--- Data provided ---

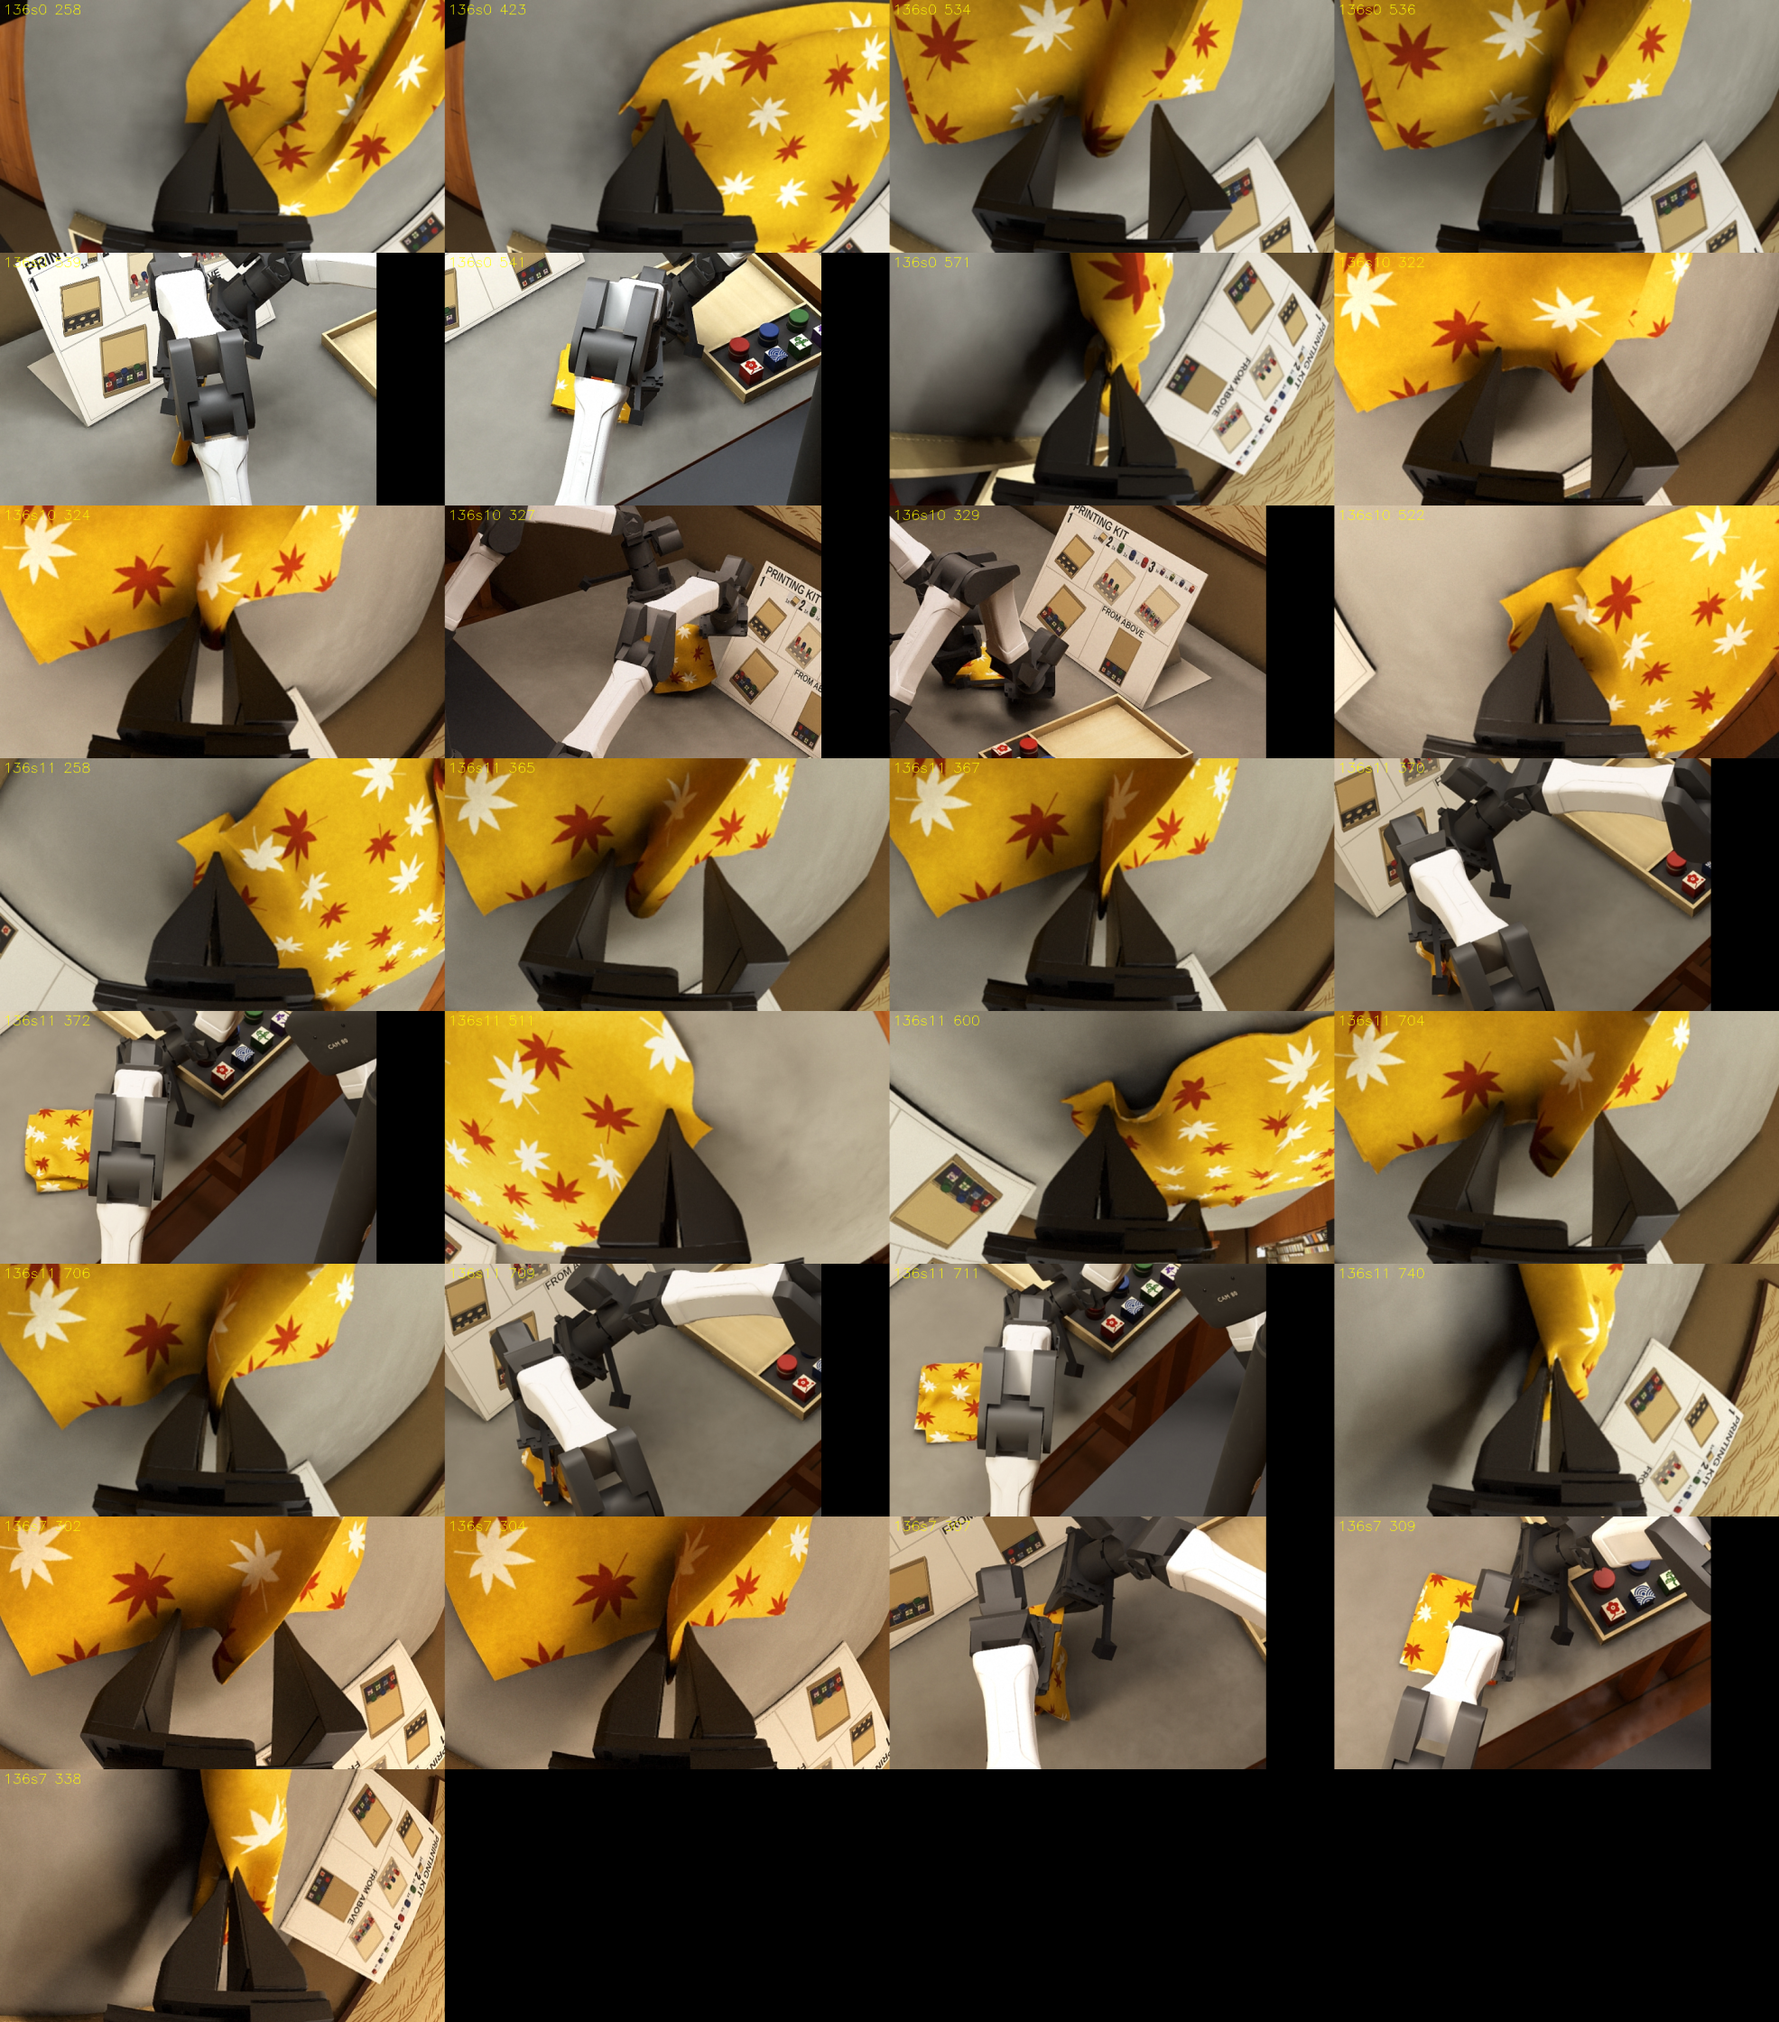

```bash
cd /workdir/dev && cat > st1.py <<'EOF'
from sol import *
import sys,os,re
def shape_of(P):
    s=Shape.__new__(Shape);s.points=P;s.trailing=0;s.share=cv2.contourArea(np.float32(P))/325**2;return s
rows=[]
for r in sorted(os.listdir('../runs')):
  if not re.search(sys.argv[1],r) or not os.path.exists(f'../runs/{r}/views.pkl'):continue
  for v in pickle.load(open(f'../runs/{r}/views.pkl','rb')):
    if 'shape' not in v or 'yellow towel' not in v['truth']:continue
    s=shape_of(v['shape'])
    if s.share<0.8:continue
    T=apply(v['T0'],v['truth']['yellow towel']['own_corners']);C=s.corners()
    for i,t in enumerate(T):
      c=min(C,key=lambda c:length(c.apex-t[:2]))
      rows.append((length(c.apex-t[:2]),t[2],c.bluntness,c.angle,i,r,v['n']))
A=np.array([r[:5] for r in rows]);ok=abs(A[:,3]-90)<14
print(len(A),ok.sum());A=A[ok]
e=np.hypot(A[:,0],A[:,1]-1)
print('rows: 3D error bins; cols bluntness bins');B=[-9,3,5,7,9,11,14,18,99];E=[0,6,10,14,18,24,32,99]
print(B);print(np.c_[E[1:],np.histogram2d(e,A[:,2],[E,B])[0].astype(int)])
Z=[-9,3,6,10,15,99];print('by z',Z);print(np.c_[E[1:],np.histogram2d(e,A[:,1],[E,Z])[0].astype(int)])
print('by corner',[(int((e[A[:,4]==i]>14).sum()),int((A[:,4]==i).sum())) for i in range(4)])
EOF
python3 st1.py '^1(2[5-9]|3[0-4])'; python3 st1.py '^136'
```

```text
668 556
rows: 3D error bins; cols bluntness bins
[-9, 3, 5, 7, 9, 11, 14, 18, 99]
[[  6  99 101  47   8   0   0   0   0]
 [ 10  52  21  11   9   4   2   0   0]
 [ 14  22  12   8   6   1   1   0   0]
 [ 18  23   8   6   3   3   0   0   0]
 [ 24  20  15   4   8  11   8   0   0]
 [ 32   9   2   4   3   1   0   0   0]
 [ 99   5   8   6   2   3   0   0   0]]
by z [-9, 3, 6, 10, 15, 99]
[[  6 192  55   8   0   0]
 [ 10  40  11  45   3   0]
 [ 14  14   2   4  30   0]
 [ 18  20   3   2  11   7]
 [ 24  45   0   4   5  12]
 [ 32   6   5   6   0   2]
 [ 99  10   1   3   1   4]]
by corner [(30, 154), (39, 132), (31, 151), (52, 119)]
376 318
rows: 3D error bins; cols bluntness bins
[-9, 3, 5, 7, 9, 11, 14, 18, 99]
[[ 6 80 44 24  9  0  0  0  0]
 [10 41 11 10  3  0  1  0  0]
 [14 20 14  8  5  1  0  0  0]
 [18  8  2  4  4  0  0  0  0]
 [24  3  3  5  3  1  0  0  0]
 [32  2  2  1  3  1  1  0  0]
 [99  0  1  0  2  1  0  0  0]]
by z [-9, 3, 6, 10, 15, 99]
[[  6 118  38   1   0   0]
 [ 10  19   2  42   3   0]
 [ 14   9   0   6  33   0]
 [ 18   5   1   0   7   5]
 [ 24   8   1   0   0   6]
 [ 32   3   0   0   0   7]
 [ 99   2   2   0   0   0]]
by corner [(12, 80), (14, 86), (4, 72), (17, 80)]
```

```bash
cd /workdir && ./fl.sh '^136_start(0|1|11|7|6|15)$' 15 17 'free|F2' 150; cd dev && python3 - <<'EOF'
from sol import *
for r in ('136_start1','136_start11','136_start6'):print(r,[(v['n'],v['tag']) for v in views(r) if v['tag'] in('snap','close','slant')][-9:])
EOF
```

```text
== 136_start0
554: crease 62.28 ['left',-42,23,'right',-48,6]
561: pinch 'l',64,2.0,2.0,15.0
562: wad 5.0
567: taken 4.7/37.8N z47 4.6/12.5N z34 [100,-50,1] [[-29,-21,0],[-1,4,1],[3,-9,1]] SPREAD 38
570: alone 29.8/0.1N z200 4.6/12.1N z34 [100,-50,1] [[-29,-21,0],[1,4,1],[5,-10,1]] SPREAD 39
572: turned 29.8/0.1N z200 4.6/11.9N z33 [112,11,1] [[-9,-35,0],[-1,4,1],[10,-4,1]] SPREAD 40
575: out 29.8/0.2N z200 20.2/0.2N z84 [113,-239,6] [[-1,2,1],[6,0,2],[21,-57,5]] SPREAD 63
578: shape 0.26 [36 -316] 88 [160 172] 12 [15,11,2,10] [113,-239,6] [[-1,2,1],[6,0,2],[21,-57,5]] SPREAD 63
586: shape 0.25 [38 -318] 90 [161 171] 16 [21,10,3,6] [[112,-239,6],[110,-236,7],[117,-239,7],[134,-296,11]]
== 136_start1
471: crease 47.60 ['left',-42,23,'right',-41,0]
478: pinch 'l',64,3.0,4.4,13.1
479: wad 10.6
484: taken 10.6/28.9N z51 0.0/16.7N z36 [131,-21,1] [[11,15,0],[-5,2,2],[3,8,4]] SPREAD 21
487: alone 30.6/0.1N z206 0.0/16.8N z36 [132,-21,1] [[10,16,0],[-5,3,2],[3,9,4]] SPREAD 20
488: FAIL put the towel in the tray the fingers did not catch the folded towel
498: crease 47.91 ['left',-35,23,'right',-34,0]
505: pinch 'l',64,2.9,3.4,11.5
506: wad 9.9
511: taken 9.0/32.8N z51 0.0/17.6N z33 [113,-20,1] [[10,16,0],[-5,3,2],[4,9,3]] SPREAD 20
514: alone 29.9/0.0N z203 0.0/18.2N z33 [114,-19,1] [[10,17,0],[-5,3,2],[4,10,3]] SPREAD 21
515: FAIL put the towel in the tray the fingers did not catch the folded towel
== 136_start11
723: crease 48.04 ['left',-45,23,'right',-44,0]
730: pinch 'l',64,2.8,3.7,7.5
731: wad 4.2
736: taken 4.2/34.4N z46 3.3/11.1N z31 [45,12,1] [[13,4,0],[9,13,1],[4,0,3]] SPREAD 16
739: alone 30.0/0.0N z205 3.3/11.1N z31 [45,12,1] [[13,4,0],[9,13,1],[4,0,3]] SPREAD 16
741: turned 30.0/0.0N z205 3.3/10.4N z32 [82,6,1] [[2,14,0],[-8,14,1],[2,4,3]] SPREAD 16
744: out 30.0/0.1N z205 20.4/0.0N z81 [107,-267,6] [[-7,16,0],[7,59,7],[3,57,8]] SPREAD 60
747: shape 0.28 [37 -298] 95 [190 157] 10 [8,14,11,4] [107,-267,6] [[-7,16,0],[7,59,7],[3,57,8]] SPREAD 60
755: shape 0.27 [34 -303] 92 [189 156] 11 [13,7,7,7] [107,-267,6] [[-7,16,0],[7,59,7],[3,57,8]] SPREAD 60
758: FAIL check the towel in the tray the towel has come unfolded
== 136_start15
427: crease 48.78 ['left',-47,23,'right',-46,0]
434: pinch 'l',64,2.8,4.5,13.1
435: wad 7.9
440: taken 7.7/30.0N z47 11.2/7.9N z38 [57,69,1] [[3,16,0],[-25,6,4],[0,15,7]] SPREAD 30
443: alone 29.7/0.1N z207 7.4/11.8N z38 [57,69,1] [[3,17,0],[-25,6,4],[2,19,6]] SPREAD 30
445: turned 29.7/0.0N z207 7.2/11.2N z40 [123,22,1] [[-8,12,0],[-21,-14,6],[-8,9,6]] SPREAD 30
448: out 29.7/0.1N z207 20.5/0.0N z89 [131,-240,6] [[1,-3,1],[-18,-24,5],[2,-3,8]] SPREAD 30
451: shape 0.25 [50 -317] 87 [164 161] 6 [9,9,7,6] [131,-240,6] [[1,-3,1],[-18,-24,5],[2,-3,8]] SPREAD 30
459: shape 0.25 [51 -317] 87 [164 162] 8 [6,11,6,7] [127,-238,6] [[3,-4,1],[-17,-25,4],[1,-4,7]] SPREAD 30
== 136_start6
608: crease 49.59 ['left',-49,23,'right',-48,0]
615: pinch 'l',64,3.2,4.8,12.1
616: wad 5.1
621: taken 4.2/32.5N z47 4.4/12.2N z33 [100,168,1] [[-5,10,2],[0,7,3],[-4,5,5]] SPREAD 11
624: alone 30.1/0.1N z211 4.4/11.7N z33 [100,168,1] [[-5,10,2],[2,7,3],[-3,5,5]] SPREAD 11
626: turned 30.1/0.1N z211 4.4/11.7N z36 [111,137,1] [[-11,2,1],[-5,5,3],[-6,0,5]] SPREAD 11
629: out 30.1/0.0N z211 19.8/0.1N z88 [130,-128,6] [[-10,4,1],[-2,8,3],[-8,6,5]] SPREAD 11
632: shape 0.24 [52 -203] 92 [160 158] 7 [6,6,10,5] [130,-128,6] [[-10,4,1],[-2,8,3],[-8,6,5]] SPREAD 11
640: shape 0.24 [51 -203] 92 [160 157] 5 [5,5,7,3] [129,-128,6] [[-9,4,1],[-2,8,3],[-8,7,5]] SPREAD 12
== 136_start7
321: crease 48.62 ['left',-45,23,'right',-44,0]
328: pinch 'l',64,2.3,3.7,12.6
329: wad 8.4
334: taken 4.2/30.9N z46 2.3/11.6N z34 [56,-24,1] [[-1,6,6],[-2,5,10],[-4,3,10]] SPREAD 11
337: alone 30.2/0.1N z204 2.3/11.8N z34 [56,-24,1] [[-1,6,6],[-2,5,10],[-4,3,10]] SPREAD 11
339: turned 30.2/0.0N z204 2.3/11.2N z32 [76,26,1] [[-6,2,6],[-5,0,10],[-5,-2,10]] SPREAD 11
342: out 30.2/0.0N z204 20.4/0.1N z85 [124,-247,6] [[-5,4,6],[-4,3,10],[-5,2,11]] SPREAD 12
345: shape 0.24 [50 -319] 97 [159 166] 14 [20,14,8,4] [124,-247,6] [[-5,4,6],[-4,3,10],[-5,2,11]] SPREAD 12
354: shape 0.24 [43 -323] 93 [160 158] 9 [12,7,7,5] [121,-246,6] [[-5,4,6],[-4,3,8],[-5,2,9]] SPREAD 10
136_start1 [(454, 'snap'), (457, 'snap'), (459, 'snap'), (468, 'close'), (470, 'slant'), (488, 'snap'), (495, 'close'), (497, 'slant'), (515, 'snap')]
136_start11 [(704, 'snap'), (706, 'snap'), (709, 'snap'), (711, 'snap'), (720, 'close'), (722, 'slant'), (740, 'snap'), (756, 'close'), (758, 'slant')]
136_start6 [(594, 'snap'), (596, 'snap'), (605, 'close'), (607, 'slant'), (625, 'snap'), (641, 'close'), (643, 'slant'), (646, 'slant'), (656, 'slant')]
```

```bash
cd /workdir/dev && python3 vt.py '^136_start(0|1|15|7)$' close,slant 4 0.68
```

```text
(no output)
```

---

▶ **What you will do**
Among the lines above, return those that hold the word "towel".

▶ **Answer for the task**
    if 'shape' not in v or 'yellow towel' not in v['truth']:continue
    T=apply(v['T0'],v['truth']['yellow towel']['own_corners']);C=s.corners()
488: FAIL put the towel in the tray the fingers did not catch the folded towel
515: FAIL put the towel in the tray the fingers did not catch the folded towel
758: FAIL check the towel in the tray the towel has come unfolded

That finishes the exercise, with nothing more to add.